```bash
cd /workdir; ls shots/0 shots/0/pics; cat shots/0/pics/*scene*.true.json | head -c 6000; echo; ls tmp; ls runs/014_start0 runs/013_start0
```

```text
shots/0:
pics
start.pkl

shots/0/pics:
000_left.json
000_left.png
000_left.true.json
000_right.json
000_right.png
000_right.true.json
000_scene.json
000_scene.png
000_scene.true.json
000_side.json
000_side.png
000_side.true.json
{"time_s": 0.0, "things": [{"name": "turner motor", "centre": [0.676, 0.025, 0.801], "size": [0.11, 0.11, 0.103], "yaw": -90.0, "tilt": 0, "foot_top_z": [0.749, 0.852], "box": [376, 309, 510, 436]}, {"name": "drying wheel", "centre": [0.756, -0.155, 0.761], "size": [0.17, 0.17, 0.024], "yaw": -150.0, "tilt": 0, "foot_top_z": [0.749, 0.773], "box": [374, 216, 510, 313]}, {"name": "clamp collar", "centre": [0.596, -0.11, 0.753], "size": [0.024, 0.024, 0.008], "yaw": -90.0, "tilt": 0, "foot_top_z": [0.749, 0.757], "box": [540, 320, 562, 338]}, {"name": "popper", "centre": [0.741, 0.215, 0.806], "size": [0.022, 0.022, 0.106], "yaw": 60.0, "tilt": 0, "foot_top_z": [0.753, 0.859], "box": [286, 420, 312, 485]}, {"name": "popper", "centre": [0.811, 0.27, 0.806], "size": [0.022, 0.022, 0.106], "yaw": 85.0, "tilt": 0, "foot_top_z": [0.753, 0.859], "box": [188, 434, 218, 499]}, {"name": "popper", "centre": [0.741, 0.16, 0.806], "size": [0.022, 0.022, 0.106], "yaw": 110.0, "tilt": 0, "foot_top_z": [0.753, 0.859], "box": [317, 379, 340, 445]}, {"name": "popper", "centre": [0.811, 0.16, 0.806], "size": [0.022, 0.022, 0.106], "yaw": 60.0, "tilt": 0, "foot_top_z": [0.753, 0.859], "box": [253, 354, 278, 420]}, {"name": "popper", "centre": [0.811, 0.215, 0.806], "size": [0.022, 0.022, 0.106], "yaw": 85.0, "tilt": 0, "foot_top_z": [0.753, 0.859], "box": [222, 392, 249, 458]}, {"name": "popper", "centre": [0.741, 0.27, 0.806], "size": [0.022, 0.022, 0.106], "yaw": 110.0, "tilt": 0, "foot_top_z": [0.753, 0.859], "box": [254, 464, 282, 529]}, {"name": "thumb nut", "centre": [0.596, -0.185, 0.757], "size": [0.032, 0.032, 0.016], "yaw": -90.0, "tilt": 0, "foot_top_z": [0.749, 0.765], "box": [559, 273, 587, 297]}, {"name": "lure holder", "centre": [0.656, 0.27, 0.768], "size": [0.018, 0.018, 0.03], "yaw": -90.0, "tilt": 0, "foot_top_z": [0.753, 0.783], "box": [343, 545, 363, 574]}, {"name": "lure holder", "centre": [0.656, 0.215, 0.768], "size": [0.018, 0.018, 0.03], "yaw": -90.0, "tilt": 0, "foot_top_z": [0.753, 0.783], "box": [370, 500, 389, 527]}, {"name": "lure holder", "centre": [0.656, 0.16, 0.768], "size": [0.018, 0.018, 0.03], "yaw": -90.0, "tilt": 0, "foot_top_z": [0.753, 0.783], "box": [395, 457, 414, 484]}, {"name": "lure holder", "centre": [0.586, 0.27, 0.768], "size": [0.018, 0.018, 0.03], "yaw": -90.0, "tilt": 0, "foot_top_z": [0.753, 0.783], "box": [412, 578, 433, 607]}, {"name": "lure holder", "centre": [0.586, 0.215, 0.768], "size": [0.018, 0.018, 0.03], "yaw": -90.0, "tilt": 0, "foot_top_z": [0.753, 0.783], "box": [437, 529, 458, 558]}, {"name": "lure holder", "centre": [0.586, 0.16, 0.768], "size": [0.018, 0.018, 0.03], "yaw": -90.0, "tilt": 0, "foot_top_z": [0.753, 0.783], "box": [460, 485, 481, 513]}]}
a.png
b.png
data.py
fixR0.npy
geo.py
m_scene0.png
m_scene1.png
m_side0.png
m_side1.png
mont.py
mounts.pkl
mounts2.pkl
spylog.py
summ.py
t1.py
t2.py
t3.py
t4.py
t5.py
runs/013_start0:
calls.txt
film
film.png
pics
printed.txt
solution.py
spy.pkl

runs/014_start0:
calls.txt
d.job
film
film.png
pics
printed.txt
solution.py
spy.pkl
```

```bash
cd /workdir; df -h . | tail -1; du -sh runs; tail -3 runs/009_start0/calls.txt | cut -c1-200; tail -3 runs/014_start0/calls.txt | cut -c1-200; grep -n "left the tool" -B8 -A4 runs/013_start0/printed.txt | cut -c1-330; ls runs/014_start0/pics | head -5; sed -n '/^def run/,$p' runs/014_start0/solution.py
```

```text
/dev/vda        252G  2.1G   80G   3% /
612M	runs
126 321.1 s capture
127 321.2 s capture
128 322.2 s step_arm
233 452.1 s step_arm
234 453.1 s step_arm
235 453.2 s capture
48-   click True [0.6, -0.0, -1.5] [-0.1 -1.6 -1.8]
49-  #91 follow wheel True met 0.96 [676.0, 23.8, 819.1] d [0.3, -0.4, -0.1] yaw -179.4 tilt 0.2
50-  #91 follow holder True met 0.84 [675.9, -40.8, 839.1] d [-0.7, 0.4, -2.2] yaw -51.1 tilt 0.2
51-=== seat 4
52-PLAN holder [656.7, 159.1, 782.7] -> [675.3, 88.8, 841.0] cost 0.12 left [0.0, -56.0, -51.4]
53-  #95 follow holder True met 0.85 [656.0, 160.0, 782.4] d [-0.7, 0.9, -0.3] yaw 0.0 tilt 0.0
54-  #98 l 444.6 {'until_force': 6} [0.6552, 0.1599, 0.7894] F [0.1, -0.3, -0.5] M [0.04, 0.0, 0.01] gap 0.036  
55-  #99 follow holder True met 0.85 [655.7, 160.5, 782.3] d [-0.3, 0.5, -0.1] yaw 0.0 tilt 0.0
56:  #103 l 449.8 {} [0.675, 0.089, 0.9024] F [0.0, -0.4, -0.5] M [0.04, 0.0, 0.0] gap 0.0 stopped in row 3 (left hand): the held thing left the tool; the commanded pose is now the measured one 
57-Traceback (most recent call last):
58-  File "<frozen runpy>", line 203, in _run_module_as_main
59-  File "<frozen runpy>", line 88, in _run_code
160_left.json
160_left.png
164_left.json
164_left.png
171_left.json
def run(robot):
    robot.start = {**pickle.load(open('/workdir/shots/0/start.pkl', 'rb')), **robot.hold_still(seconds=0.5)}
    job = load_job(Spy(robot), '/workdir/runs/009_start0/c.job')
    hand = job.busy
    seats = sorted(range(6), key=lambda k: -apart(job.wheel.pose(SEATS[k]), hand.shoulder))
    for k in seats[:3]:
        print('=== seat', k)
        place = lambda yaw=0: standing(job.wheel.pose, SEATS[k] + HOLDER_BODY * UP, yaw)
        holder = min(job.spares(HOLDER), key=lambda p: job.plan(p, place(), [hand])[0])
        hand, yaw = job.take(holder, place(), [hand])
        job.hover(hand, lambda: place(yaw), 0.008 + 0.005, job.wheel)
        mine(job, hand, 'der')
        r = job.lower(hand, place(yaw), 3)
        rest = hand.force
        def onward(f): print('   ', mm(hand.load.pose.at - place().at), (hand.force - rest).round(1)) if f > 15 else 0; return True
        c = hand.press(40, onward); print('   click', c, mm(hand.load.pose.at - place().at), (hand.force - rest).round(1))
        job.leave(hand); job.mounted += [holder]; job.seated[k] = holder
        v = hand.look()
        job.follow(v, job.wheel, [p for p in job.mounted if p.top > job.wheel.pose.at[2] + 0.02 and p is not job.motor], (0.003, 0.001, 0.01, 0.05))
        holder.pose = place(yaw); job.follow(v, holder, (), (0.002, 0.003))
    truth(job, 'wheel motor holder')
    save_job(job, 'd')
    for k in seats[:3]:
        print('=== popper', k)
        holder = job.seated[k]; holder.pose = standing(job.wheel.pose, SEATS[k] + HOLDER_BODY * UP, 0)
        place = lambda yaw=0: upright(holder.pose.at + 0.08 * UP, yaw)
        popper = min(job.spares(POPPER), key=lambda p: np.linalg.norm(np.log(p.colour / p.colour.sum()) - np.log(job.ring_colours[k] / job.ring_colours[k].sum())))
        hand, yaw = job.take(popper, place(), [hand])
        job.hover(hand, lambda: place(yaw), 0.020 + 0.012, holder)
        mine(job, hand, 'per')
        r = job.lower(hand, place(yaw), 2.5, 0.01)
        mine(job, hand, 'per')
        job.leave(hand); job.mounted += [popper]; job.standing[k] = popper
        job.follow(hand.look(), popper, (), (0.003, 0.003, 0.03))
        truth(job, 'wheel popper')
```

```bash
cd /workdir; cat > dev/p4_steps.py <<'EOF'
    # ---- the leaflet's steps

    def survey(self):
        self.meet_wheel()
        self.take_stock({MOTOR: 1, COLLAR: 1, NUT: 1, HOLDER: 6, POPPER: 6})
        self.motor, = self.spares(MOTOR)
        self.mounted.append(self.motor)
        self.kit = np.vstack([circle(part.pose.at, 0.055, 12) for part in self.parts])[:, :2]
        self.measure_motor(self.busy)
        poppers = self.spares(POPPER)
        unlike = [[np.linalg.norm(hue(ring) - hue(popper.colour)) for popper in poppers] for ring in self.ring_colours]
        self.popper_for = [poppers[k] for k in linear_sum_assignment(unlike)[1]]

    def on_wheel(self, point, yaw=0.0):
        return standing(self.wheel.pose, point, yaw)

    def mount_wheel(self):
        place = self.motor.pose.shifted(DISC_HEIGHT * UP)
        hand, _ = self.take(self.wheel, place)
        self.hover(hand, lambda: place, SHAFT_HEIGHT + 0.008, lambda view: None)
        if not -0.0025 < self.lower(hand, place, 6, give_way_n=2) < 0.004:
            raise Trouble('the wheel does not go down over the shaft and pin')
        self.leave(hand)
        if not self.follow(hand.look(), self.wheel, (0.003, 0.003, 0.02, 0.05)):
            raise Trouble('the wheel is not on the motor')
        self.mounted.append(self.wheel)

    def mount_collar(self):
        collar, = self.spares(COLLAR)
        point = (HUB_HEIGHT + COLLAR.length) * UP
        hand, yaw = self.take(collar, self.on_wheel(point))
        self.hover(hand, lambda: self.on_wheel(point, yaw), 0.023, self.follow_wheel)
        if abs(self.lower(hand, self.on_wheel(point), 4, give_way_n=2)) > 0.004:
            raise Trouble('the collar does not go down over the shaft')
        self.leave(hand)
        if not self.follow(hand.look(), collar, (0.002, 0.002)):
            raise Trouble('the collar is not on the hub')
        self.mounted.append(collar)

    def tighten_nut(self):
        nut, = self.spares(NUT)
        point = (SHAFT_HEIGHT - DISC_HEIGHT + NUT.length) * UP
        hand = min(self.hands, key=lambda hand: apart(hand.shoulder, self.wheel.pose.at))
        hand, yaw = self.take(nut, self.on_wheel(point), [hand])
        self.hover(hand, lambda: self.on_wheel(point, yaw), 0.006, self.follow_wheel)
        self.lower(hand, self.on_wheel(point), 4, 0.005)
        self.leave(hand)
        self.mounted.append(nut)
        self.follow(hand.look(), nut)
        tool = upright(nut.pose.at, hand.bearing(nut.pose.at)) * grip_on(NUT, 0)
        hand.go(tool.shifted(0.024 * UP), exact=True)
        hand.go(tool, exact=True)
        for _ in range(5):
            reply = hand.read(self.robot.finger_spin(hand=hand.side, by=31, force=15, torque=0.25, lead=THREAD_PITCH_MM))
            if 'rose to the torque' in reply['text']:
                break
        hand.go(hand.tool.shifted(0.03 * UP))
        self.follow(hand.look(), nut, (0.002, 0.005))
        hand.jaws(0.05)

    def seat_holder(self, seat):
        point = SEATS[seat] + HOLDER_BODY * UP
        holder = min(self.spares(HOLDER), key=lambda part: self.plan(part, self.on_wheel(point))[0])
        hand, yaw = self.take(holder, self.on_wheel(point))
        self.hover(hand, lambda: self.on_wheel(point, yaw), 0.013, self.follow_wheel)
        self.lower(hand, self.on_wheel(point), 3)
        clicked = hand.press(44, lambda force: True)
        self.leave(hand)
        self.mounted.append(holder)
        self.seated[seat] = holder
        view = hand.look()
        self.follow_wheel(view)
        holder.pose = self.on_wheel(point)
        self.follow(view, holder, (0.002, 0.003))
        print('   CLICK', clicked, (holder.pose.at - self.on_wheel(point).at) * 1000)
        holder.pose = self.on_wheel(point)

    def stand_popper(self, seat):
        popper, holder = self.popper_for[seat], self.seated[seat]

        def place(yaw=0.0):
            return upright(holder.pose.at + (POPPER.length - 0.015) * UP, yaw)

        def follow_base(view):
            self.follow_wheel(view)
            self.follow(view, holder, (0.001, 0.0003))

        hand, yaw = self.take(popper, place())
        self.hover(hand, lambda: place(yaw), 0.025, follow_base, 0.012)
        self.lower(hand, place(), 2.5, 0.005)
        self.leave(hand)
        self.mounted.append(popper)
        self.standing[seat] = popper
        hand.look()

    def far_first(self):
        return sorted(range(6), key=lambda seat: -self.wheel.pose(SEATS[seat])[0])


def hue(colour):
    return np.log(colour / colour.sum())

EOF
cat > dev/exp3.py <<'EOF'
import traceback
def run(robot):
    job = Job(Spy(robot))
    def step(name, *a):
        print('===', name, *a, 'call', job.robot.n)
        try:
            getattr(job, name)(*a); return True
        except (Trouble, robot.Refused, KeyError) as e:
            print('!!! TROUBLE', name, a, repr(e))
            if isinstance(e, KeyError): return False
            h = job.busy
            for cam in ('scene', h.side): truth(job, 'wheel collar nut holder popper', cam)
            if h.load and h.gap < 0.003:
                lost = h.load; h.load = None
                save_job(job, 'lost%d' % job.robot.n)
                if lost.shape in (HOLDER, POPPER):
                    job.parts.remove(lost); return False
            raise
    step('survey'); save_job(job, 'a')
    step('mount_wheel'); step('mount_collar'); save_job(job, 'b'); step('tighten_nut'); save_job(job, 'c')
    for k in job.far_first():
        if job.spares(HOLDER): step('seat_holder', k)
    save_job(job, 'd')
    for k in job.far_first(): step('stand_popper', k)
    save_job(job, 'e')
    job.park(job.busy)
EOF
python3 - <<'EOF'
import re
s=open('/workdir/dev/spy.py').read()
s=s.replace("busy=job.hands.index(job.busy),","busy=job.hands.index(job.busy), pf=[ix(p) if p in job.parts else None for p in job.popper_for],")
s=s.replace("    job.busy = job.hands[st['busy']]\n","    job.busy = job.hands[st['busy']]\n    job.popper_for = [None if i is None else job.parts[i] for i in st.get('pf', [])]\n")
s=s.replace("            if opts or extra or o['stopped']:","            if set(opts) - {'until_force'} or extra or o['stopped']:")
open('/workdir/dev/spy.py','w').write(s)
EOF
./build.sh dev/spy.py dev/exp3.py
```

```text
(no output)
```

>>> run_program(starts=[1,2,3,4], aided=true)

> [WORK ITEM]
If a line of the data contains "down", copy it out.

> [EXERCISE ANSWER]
            raise Trouble('the wheel does not go down over the shaft and pin')
            raise Trouble('the collar does not go down over the shaft')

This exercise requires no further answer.